Planarity is a rather addictive game developed by John Tantalo. The idea is that you're given a planar graph, drawn with lots of crossings, and your goal is to move vertices around so as to recover a planar embedding. The game can get surprisingly challenging, and has even spawned a photoshop tribute called, 'Planarity, My Anti-drug'.

If we put on our theory hats, the first question that pops out is: how many vertices might you need to move in order to move from an embedding of a planar graph to a planar embedding ? This process, of moving vertices around to remove crossings, is called untangling. Technically, H is an untangling of G if H is crossing free and is isomorphic as G (in other words, untangling might allow more general moves than the sliding allowed by Planarity). A vertex of G was said to be fixed if it was mapped (by the isomorphism) to a vertex of H with the same coordinates.

Back in 1998, it was first asked whether a graph could be made planar while keeping a constant fraction of vertices fixed. The answer, shown by Pach and Tardos, was no, via a graph in which at most roughly n^{2/3} of the vertices could stay fixed (which is one way of explaining the difficulty of Planarity).
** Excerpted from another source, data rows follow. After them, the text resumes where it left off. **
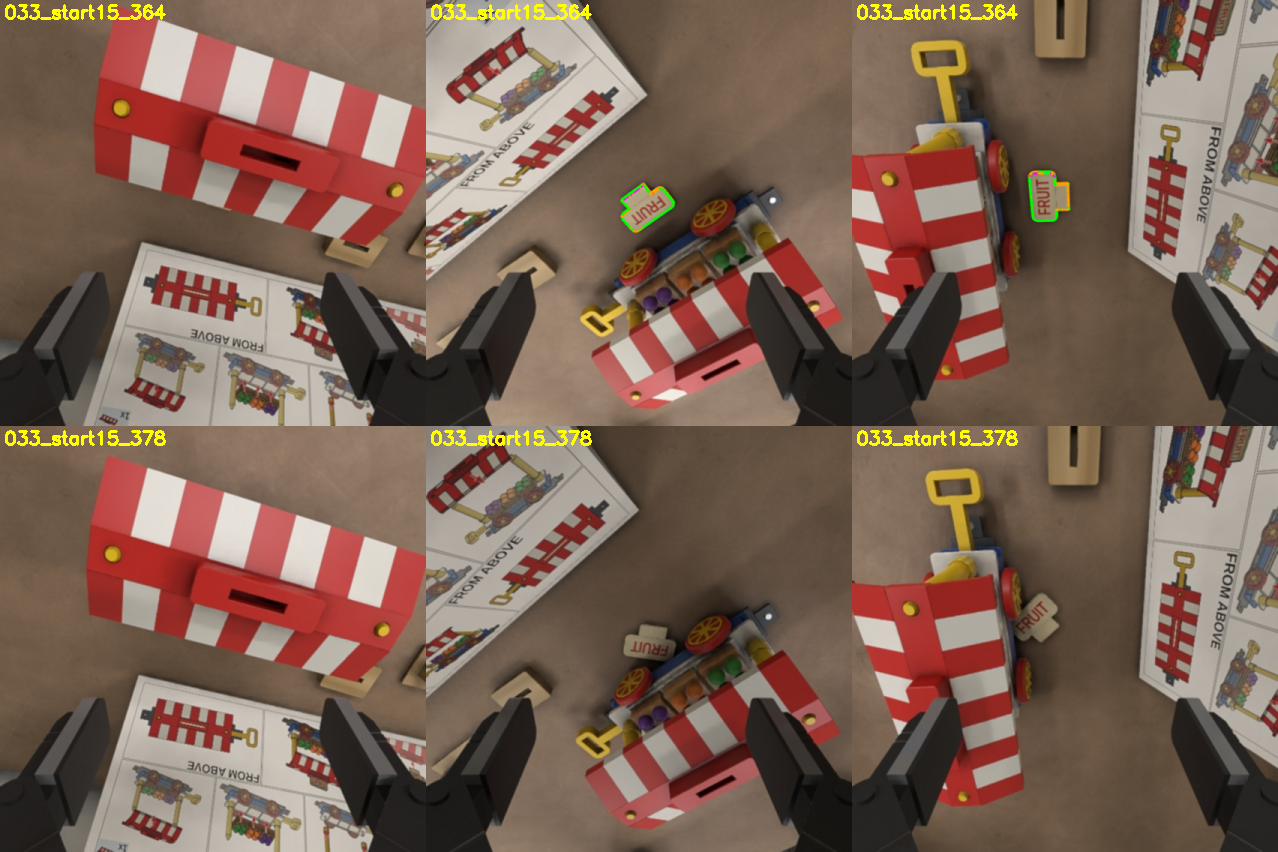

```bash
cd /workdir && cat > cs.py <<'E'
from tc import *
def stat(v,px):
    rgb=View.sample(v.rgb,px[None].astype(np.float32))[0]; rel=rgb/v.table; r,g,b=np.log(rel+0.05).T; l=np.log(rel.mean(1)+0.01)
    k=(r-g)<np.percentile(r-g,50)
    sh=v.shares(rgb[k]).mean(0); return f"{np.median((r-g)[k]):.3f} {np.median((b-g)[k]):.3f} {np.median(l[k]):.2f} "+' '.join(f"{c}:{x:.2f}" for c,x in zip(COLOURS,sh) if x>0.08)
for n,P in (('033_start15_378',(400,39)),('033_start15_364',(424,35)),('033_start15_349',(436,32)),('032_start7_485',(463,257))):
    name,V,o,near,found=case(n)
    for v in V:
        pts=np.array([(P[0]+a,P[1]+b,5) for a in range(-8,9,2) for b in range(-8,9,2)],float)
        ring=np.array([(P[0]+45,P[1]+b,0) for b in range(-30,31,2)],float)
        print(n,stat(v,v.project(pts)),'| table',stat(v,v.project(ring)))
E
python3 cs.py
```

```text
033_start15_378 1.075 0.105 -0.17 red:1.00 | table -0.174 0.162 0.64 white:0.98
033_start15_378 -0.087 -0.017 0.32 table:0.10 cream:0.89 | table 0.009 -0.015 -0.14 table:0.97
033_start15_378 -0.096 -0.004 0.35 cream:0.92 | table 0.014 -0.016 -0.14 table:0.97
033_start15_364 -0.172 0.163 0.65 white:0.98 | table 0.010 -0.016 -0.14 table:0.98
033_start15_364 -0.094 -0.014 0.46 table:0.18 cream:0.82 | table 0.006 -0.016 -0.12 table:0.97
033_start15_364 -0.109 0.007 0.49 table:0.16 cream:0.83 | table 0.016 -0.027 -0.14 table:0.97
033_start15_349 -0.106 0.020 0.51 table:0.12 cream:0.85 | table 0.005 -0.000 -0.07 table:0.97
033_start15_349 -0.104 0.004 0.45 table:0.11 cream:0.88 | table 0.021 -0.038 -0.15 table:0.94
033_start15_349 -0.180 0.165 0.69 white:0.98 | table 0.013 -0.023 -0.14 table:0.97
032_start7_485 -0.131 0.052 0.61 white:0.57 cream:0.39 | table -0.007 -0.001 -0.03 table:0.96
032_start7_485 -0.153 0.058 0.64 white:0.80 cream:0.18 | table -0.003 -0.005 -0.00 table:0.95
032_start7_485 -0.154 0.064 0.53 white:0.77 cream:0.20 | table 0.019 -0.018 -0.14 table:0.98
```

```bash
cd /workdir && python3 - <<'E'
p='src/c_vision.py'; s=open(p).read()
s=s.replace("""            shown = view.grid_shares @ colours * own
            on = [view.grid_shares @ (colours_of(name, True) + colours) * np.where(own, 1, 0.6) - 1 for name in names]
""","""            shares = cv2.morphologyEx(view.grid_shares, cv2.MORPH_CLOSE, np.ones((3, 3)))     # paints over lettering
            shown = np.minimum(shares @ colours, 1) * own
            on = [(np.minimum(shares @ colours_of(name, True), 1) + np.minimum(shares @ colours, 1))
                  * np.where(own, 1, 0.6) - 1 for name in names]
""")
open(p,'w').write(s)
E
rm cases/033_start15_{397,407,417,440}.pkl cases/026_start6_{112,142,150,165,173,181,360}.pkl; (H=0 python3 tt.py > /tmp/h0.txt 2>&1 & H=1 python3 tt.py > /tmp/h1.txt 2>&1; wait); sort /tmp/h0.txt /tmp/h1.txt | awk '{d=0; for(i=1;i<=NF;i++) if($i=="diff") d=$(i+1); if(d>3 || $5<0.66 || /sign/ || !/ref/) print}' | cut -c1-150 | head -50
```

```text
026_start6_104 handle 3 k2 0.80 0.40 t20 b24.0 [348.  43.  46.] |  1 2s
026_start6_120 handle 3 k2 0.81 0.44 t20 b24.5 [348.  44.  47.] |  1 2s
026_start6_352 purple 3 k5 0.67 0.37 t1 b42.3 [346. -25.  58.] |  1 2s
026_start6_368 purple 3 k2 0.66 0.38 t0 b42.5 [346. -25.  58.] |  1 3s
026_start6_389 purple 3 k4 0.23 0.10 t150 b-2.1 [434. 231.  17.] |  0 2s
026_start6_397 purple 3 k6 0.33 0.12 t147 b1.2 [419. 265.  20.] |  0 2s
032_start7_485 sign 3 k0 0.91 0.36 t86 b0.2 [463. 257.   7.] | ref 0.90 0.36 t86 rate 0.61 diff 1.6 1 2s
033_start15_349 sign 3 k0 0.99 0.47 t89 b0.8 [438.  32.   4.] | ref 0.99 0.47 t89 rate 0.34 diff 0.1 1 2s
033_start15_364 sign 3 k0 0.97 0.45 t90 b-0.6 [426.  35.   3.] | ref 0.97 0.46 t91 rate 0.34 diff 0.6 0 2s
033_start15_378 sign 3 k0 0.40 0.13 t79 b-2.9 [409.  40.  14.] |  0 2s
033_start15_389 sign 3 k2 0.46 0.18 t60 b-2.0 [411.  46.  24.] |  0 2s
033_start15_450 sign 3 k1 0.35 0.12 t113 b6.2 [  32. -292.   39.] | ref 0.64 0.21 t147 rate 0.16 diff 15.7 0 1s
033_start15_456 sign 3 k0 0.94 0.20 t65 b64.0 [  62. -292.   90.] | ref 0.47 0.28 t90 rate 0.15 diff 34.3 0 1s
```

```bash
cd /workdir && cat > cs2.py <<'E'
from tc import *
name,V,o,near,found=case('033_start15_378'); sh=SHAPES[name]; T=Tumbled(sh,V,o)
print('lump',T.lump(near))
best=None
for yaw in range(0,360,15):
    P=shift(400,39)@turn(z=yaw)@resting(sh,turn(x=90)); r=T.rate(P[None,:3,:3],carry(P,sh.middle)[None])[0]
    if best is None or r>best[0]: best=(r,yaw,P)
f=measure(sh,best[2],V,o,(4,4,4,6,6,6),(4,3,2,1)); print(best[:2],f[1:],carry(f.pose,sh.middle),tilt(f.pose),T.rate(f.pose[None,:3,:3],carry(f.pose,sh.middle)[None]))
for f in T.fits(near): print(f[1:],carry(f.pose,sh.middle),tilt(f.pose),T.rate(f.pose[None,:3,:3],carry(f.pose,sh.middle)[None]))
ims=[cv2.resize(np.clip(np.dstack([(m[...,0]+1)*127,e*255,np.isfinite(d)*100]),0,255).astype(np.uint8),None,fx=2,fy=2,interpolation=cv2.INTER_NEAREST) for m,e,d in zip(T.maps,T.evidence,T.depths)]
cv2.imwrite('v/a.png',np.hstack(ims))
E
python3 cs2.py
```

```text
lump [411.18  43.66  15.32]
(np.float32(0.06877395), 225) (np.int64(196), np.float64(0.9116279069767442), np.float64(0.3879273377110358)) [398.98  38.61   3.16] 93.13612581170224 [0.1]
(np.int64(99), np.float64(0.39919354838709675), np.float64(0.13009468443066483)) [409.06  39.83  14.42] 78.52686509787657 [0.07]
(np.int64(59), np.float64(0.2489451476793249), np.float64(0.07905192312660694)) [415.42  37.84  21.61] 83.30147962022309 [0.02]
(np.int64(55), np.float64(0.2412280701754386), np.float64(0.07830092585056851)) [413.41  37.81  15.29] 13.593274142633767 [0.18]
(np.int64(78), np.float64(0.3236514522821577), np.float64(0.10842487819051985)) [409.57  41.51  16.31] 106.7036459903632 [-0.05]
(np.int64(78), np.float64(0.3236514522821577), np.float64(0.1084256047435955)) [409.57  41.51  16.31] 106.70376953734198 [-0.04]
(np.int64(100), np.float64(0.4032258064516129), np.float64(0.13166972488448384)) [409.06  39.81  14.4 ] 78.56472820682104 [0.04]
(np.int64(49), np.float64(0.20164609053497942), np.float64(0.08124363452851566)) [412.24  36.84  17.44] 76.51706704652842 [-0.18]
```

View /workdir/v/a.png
Of course, the next question was whether it was the case that all planar graphs could be untangled by fixing at least some n^epsilon vertices.

A recent paper by Bose, Dujmovic, Hurtado, Langerman, Morin and Wood answers this question in the affirmative, showing that any geometric planar graph can be untangled while keeping at least n^{1/4} vertices fixed. The proofs involved are intricate, but are graph-theoretic and "elementary" in nature.